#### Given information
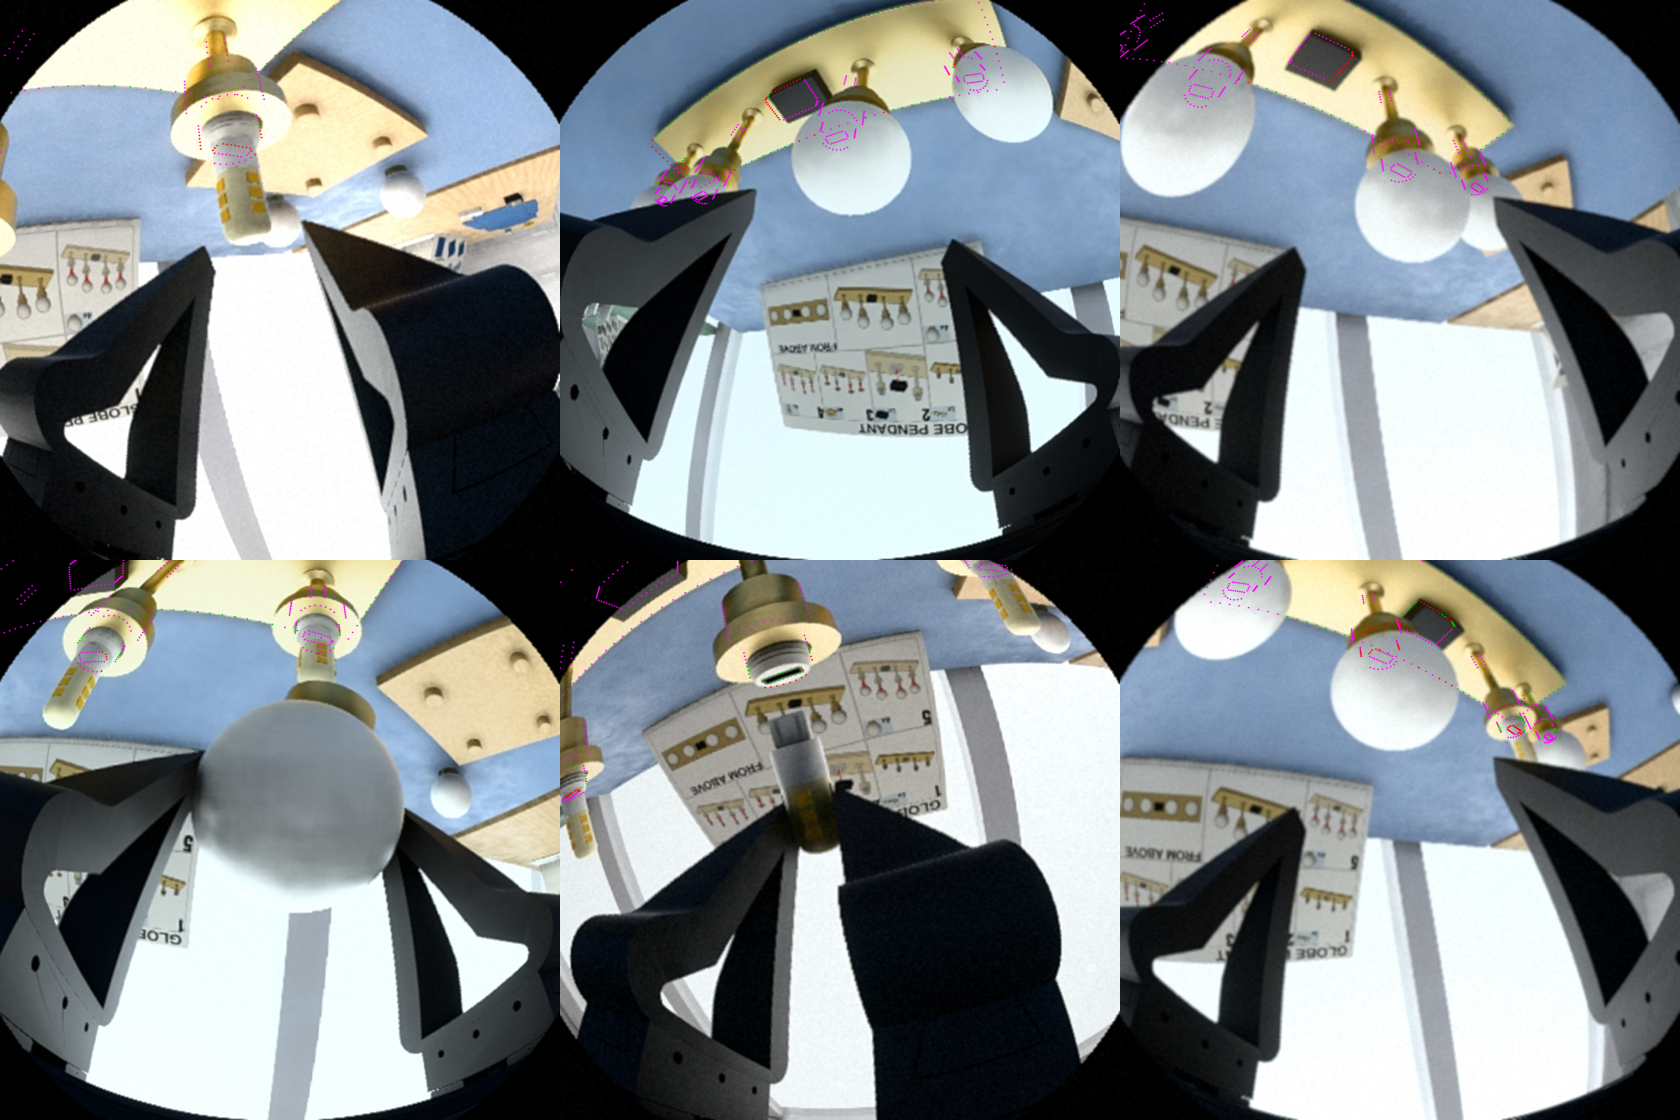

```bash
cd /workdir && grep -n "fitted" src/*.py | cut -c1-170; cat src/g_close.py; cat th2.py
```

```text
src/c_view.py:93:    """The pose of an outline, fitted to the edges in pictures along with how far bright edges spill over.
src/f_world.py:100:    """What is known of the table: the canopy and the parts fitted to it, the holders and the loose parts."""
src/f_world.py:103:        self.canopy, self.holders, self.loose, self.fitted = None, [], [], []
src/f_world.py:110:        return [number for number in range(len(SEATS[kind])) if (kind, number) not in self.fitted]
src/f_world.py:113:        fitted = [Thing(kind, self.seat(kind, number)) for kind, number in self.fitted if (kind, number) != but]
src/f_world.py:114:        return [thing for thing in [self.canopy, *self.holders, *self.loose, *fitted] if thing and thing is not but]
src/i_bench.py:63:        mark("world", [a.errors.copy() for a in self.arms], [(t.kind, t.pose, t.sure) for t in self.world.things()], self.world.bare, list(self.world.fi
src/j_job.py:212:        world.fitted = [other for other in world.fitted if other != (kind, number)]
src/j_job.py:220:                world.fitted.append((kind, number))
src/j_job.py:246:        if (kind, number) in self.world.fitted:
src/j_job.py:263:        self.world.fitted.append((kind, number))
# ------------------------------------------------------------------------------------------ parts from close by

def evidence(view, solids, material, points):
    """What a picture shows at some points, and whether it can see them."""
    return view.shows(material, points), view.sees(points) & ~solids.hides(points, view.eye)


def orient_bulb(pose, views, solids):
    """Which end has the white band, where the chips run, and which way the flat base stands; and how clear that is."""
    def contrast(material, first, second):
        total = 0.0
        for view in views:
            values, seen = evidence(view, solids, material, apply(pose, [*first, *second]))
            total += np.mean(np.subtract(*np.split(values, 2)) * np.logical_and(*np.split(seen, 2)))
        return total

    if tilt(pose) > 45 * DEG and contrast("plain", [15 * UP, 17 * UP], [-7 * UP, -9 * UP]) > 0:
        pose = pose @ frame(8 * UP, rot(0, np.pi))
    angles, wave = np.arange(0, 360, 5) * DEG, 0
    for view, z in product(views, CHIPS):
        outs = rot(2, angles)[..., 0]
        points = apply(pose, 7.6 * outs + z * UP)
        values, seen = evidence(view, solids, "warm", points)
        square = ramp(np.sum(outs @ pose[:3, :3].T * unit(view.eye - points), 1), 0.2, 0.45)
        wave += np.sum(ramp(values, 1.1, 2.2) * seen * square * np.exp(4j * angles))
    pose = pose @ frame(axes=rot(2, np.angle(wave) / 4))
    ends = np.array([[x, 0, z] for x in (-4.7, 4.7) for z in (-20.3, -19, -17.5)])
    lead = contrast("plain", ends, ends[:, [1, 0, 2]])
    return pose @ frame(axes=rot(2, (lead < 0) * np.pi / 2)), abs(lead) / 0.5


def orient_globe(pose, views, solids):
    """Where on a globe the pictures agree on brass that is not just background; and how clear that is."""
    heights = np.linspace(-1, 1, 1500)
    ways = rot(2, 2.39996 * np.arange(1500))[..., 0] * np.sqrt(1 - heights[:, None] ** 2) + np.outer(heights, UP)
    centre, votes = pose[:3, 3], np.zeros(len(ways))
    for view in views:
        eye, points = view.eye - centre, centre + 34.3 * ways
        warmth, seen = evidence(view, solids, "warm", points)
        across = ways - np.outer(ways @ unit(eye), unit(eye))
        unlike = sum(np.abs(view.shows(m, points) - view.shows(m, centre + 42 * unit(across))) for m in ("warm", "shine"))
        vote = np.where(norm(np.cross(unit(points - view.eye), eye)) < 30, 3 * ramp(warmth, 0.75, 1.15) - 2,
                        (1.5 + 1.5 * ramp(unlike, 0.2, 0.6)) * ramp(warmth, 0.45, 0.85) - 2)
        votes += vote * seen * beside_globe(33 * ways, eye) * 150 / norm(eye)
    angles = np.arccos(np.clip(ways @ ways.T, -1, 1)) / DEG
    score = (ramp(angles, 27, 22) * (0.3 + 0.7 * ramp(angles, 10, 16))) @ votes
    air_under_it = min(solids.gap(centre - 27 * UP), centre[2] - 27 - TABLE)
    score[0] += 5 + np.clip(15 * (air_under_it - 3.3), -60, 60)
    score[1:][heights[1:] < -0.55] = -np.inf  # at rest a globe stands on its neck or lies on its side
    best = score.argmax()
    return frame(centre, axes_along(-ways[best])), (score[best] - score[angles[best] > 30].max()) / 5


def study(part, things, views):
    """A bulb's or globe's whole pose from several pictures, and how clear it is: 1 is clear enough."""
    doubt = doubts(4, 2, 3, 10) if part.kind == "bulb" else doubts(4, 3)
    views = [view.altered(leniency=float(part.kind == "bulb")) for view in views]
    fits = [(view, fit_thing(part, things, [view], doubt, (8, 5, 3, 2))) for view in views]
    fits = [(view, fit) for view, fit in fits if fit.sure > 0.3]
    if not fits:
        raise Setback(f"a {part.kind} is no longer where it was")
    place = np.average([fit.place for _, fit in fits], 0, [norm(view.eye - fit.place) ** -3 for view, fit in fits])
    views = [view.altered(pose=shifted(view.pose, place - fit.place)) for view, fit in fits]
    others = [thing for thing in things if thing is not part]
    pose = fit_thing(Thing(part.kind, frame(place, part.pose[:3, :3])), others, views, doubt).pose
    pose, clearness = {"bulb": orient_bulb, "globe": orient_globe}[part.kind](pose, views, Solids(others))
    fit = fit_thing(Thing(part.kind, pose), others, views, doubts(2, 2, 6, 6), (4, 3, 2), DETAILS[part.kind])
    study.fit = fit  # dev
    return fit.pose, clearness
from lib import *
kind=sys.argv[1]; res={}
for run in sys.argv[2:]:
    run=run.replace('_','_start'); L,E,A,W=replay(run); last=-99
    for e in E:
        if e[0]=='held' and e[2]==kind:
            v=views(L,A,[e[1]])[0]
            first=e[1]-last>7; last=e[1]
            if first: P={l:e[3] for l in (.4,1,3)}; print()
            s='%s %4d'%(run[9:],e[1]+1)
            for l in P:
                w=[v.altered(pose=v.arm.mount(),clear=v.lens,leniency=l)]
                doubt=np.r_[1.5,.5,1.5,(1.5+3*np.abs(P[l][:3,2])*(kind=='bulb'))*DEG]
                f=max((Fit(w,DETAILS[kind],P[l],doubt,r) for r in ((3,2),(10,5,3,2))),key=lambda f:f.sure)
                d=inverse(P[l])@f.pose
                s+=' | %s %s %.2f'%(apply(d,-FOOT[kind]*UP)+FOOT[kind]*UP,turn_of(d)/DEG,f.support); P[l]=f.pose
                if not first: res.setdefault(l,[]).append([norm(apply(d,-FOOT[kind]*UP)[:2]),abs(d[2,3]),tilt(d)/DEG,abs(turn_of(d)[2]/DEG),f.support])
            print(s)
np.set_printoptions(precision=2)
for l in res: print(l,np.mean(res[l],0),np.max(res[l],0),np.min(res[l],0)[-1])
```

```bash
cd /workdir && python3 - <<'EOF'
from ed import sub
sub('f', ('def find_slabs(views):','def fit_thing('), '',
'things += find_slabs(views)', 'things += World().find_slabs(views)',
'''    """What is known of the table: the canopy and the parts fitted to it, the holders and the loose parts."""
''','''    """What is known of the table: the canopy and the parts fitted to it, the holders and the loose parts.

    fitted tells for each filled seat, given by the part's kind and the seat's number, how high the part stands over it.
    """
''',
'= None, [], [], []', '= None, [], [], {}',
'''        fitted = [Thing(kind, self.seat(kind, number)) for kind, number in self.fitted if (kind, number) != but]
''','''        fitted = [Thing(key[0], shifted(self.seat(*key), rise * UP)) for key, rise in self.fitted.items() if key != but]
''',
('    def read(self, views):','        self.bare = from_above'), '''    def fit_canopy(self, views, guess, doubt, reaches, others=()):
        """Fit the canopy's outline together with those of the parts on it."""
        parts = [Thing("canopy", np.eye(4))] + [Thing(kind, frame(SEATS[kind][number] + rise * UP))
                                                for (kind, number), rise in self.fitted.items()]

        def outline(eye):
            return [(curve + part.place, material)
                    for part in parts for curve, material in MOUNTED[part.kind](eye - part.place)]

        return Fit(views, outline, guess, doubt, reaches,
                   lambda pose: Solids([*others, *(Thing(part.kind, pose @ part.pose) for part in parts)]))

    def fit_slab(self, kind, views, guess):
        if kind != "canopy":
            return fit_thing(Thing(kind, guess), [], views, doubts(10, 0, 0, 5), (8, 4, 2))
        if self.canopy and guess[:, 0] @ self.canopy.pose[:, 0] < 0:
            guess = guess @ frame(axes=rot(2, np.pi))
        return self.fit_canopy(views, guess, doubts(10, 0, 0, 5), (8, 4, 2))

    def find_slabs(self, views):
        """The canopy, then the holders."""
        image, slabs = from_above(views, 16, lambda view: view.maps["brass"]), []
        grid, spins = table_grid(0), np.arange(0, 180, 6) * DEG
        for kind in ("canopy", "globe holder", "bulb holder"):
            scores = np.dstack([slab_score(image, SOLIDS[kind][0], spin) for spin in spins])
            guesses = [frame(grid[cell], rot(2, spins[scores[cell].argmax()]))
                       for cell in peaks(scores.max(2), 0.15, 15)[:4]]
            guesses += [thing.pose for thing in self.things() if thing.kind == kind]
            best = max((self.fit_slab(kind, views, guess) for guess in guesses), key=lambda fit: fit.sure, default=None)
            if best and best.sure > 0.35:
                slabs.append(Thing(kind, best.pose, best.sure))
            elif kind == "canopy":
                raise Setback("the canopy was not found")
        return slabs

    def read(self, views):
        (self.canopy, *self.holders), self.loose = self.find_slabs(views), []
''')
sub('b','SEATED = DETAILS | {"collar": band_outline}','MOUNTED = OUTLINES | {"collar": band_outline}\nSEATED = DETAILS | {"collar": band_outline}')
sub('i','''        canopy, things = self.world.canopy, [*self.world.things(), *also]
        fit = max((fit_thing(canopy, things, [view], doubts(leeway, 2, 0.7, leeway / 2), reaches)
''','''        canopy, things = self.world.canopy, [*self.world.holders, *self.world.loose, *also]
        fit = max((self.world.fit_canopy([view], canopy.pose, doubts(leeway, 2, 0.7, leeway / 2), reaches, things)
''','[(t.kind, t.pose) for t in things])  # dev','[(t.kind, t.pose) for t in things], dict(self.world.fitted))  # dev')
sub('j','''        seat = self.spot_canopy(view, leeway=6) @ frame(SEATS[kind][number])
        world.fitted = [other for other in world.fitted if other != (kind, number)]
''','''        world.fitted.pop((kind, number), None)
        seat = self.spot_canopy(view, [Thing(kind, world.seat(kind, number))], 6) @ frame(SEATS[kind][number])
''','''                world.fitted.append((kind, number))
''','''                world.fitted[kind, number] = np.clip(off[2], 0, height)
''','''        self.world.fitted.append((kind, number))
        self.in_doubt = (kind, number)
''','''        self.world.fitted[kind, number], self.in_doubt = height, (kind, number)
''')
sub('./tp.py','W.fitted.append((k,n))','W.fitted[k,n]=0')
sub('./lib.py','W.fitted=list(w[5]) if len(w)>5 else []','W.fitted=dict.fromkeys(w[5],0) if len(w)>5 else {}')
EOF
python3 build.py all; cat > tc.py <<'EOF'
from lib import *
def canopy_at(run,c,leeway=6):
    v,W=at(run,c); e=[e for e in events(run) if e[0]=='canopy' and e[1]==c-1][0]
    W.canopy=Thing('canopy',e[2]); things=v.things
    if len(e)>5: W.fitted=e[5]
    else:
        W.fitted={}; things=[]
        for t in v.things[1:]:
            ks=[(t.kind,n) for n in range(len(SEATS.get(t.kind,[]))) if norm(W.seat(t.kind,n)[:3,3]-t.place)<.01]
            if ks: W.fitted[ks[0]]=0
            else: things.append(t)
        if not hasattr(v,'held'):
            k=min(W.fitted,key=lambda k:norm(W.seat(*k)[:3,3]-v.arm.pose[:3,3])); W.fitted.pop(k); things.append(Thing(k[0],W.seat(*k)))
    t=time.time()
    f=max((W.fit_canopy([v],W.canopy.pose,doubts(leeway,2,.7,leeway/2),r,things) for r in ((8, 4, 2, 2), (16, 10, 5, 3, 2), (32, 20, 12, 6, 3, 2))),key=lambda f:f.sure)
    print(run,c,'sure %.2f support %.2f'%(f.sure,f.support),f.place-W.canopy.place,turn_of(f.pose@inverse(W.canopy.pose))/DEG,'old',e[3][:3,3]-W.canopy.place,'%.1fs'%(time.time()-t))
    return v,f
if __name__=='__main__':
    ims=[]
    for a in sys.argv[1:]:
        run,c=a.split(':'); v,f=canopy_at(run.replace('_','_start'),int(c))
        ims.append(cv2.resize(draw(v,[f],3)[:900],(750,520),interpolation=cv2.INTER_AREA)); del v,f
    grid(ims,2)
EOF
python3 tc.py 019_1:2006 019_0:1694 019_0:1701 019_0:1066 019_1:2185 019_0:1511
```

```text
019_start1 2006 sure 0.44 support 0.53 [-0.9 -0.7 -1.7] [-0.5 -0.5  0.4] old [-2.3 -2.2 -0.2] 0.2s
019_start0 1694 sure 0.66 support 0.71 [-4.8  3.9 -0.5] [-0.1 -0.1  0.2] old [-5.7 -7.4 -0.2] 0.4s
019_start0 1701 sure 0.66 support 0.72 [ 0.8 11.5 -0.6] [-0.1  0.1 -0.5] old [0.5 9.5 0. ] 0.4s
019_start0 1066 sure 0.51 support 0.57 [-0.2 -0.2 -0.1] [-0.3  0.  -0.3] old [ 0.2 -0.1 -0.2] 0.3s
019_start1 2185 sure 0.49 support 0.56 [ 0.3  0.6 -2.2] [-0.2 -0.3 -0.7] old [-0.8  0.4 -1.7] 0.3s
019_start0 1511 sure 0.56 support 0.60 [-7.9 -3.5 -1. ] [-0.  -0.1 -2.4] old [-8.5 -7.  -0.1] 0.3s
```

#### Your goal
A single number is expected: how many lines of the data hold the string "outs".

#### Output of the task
3